PURPOSE: This post-authorisation safety study estimated the risk of anaphylaxis in patients receiving intravenous (IV) iron in Europe, with interest in iron dextran and iron non-dextrans. Studies conducted in the United States have reported risk of anaphylaxis to IV iron ranging from 2.0 to 6.8 per 10 000 first treatments. METHODS: Cohort study of IV iron new users, captured mostly through pharmacy ambulatory dispensing, from populations covered by health and administrative data sources in five European countries from 1999 to 2017. Anaphylaxis events were identified through an algorithm that used parenteral penicillin as a positive control.
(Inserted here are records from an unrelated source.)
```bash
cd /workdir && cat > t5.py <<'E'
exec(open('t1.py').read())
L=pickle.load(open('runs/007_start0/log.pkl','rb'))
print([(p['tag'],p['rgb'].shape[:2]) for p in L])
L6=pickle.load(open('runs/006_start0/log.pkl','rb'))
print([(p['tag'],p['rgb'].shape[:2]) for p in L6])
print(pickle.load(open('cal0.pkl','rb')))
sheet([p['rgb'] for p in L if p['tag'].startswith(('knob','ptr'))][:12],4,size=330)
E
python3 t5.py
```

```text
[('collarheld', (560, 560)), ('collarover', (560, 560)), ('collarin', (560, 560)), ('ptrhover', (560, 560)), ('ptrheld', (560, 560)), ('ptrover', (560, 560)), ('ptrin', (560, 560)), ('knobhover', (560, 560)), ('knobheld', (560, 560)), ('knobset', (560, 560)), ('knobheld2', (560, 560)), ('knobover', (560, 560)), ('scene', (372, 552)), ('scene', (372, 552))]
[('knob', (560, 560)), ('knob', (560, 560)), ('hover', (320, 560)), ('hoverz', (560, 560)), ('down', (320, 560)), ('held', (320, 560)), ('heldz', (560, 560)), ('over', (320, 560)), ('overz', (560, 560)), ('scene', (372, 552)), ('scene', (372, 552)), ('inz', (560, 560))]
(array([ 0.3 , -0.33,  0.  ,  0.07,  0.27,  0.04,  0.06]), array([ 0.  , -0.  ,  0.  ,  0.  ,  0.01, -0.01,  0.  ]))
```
RESULTS: A total of 304 210 patients with a first IV iron treatment (6367 iron dextran), among whom 13-16 anaphylaxis cases were identified and reported as a range to comply with data protection regulations. The pooled unadjusted incidence proportion (IP) ranged from 0.4 (95% confidence interval [CI], 0.2-0.9) to 0.5 (95% CI, 0.3-1.0) per 10 000 first treatments. No events were identified at first dextran treatments. There were 231 294 first penicillin treatments with 30 potential cases of anaphylaxis (IP = 1.2; 95% CI, 0.8-1.7 per 10 000 treatments). CONCLUSION: We found an IP of anaphylaxis from 0.4 to 0.5 per 10 000 first IV iron treatments. The study captured only a fraction of IV iron treatments administered in hospitals, where most first treatments are likely to happen. Due to this limitation, the study could not exclude a differential risk of anaphylaxis between iron dextran and iron non-dextrans. The IP of anaphylaxis in users of penicillin was consistent with incidences reported in the literature.